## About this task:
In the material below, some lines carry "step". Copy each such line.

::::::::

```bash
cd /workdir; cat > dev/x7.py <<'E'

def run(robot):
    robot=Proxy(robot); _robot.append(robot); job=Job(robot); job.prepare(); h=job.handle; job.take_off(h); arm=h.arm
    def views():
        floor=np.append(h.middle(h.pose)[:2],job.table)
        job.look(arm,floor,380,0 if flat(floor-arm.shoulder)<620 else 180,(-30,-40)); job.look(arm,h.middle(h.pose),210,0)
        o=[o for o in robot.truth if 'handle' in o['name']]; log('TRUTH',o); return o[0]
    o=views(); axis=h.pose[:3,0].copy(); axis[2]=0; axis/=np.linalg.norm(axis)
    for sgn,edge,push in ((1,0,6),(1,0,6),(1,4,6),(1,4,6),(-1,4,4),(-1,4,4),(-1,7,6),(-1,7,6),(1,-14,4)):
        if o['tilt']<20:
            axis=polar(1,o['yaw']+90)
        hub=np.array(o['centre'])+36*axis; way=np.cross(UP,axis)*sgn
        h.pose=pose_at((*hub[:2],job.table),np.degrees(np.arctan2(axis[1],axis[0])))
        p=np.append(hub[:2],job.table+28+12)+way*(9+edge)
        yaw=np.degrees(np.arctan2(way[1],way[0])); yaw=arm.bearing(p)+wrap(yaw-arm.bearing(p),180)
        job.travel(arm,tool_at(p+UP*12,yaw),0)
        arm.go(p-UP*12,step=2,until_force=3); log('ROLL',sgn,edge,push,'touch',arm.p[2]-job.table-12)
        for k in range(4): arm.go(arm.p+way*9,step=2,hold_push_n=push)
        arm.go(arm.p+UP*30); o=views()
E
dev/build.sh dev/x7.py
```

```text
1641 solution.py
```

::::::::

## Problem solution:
        arm.go(p-UP*12,step=2,until_force=3); log('ROLL',sgn,edge,push,'touch',arm.p[2]-job.table-12)
        for k in range(4): arm.go(arm.p+way*9,step=2,hold_push_n=push)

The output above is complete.